Genetic diversity of the Pseudomonas population
Representative Neighbour-Joining (NJ) trees are shown in Figure 2 and
Figure 3A. The Pseudomonas population was clearly separated into
two major clusters according to origin of isolation, i.e., Oxford or
Auckland (ANOSIM in PRIMER, r = 0.477, P < 0.001
(Fig. 3B); Libshuff in Mothur, dCXYScore 0.0254, P <
0.0001). The Oxford cluster contains the reference strain, P.

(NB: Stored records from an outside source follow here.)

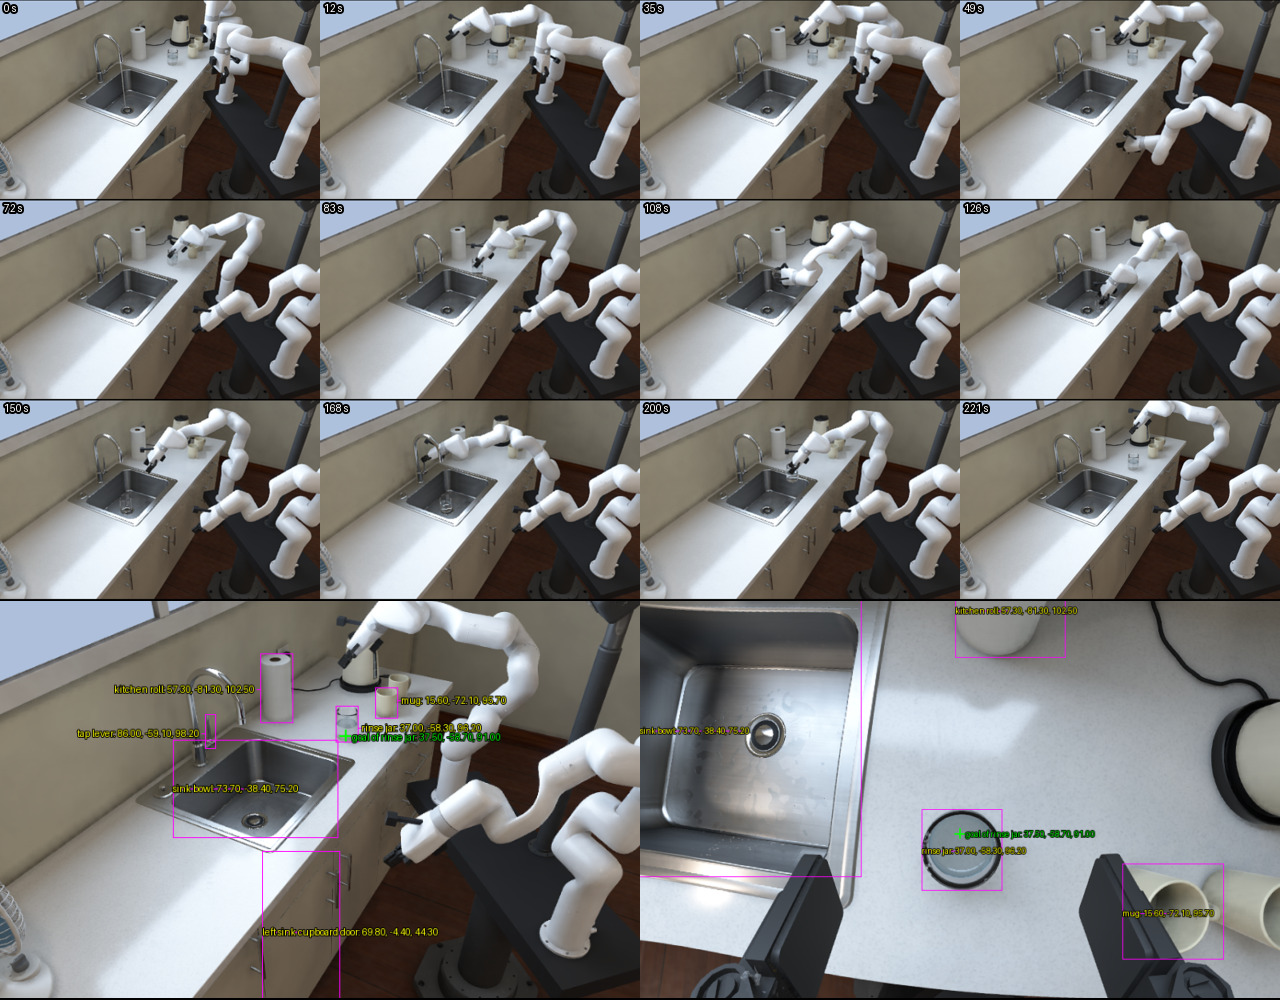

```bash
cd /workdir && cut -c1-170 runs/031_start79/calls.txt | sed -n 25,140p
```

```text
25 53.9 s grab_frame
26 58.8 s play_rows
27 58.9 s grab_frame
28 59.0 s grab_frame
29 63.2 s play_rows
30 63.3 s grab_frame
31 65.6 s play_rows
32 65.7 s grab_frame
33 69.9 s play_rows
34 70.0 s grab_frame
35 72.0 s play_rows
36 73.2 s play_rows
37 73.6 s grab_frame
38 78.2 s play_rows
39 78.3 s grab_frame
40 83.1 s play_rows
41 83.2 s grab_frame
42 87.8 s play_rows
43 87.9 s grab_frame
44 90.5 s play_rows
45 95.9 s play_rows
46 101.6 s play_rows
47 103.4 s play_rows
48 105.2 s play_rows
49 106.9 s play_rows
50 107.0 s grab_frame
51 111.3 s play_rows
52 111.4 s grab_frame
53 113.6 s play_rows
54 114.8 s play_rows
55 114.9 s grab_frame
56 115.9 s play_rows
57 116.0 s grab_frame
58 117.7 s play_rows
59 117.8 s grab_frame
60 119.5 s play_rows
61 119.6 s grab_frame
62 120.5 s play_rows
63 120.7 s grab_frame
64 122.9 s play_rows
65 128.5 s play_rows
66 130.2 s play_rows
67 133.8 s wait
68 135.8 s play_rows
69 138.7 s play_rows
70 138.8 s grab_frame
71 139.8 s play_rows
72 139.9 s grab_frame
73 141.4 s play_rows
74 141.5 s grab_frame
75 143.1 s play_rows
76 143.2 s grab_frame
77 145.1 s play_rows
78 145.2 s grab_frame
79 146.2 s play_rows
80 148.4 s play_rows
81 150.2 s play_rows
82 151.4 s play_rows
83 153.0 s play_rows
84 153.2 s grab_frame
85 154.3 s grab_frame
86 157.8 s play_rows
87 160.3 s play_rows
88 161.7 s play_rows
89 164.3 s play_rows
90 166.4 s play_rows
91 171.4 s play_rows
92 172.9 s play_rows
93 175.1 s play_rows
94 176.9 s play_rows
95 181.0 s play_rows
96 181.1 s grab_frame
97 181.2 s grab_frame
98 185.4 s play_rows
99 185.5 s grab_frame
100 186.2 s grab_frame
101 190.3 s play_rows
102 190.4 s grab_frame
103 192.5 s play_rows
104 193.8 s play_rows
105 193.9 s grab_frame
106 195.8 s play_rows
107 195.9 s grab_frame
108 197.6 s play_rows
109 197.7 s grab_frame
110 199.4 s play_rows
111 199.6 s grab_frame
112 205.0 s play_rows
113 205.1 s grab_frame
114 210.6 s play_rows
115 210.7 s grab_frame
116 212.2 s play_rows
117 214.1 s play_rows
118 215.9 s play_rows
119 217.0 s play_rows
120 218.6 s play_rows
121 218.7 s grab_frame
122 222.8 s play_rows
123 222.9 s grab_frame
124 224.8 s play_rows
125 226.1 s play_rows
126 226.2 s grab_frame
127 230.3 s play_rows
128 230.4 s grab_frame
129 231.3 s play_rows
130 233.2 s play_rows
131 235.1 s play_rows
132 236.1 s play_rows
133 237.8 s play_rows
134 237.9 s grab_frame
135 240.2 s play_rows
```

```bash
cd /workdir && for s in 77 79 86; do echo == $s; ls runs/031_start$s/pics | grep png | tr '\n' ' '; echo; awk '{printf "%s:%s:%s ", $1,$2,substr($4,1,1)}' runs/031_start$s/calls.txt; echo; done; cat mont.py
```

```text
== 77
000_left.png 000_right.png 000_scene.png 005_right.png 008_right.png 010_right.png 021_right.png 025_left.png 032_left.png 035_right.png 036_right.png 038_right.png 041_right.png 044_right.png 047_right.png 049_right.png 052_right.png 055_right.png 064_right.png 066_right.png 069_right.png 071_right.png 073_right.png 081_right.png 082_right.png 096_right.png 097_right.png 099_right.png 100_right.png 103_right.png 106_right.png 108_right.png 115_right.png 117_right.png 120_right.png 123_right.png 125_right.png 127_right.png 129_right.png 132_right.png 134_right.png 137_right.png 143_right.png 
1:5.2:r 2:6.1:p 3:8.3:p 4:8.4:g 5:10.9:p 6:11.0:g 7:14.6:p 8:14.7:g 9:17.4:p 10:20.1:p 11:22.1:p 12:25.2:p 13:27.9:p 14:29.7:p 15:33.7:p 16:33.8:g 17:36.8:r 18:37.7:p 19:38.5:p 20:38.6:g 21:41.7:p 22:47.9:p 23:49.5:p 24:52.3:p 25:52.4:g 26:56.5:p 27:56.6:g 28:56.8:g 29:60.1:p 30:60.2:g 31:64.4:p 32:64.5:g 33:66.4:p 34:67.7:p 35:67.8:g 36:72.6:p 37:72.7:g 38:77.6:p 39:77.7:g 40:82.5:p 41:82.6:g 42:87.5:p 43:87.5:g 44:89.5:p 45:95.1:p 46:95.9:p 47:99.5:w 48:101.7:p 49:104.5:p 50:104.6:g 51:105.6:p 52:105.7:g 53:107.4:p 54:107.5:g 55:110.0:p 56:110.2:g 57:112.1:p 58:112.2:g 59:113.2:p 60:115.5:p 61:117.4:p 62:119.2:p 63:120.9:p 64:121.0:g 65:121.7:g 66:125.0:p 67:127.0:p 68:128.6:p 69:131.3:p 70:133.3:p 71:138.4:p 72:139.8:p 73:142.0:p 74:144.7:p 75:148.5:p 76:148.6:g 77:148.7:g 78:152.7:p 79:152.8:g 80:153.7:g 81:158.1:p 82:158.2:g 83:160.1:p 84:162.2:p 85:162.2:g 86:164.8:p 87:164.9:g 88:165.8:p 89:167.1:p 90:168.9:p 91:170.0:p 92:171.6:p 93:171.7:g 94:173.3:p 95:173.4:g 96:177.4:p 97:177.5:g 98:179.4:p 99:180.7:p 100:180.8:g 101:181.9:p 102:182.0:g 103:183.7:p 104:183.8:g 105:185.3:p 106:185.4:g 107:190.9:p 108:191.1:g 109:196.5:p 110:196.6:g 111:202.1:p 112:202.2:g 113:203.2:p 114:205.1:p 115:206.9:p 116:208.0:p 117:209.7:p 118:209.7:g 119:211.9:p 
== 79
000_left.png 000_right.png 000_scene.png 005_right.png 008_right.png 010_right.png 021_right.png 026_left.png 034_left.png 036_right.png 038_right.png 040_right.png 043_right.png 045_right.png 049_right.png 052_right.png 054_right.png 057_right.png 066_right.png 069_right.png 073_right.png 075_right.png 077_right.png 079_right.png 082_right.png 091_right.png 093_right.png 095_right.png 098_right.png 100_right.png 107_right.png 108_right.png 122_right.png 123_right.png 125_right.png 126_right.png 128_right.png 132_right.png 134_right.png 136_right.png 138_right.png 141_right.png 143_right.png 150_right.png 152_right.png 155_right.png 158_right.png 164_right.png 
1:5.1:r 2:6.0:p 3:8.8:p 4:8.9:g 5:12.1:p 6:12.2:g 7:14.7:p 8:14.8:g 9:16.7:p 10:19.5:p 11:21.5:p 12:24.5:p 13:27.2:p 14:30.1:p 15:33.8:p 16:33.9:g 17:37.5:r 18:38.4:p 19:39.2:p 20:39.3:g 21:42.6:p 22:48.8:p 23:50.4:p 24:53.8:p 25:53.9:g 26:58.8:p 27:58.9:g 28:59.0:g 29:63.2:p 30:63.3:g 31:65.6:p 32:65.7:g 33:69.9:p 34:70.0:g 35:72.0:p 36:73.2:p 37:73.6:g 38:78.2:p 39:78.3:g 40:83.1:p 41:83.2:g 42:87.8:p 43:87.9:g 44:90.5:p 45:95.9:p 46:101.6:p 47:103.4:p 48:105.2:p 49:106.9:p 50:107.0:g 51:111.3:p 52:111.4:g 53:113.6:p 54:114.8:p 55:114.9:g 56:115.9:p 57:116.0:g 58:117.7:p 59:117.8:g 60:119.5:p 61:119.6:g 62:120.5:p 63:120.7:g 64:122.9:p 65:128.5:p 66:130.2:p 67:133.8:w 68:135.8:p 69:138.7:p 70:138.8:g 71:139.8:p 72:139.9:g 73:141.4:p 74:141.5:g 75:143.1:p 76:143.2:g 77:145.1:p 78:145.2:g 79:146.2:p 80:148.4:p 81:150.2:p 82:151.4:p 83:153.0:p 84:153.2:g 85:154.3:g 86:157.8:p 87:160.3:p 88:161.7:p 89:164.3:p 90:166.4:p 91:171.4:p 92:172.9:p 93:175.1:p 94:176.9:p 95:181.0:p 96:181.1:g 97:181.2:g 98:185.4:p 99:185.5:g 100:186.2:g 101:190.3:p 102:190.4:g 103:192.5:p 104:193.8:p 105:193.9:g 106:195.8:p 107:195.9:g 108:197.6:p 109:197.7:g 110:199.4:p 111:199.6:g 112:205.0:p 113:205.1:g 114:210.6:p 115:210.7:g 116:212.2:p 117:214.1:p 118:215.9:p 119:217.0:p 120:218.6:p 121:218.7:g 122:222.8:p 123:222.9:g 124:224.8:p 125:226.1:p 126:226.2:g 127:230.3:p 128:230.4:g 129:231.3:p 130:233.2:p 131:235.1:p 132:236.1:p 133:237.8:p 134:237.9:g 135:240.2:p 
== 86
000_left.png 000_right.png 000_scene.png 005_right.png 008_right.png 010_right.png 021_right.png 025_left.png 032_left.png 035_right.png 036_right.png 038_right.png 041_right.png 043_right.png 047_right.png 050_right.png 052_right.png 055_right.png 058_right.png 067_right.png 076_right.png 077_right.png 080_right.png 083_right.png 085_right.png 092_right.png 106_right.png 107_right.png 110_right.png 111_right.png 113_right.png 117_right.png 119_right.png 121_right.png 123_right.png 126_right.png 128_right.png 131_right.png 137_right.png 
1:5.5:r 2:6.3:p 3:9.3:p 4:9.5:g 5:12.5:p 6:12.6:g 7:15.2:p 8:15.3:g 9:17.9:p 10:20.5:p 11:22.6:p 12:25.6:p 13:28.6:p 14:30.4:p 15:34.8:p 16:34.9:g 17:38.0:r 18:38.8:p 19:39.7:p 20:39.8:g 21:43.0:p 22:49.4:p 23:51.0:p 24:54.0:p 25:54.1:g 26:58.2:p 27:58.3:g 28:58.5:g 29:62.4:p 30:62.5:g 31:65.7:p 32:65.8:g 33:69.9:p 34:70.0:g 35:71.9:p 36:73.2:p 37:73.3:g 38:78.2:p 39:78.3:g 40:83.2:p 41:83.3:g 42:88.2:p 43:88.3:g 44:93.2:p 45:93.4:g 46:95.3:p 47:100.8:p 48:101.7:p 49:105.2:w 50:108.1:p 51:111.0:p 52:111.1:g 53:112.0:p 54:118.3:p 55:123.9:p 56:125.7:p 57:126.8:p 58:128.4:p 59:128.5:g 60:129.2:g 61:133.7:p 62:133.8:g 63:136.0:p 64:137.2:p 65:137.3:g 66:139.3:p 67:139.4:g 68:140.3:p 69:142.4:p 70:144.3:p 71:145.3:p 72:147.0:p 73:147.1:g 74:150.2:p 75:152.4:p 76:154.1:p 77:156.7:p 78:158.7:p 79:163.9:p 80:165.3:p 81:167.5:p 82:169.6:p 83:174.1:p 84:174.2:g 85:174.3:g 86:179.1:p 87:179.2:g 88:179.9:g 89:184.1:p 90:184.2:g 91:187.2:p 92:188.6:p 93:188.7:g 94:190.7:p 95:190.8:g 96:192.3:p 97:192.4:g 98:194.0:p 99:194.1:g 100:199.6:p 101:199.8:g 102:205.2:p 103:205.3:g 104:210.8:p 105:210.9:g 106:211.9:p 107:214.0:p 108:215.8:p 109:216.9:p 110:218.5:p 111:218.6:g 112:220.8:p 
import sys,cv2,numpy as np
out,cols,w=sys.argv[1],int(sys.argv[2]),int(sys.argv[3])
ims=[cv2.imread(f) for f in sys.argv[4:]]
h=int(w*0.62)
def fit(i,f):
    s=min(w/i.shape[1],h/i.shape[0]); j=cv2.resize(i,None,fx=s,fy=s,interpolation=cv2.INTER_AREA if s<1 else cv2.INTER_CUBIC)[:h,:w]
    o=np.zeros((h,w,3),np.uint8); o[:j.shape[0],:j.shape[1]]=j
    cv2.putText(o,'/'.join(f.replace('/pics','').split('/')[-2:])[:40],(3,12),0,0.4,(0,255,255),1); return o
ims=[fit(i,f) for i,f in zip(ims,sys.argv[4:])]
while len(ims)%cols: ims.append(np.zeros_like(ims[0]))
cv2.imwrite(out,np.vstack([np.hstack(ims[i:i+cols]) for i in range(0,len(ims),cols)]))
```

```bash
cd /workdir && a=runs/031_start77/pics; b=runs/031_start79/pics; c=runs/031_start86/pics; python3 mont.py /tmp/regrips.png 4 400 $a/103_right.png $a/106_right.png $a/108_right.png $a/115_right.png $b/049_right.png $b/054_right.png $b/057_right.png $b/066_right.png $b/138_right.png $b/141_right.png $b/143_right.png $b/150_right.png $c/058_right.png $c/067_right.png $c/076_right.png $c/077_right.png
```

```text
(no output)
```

fluorescen s SBW25, which was separately isolated from the phyllosphere
of sugar beet grown in the same field. Interestingly, the Oxford cluster
contains few isolates from Auckland, and vice versa (highlighted by
asterisk in Fig. 2).
A total of 44 and 37 unique STs (81 in total) were detected in the
Oxford and Auckland populations, respectively (Table 3). The two
populations had no shared STs. However, when the closely related STs
were grouped into OTUs at the distance level of 0.06, four shared OTUs
were identified for the 11 and 15 OTUs present in the population of
Oxford and Auckland, respectively (Table 3). The Oxford population
displayed lower levels of nucleotide sequence polymorphism (Fig. 3C),
and lower diversity in terms of the Simpson’s index on the basis of both
unique STs and OTUs (Fig. 3D). Single likelihood ancestor counting
(SLAC) analysis indicated no sites under positive or negative selection
for these housekeeping genes.
Recombination, as mentioned above, was detected in a single gene
(gapA ) but not in the concatenated sequence by the likelihood
permutation test. However, when the analysis was performed with data
from Oxford and Auckland separately, significant levels of recombination
were noted in the concatenated sequence, particularly for the Oxford
population; these were further supported by single breakpoint
recombination analysis using the 10340 model (Table 3). Further GARD
analysis revealed two breakpoints with significant topological
incongruence, indicating recombination breakpoints between the MLSA
genes (Fig. 4A).
Recombination events can be utilized to separate the isolates into
populations on the basis of ancestry, i.e. the presence of linked
alleles in multiple isolates mandates that they have shared ancestry to
some degree. Obviously, multiple sources of ancestry can be present in
any one isolate. Ancestral analysis performed in STRUCTURE found
evidence of six ancestral populations, and their distributions at the
level of the population and isolate are presented in Figure 4B and 4C,
respectively. Few isolates were “highly recombinant” without any
predominant source of their ancestry (8% in total, mostly from Oxford).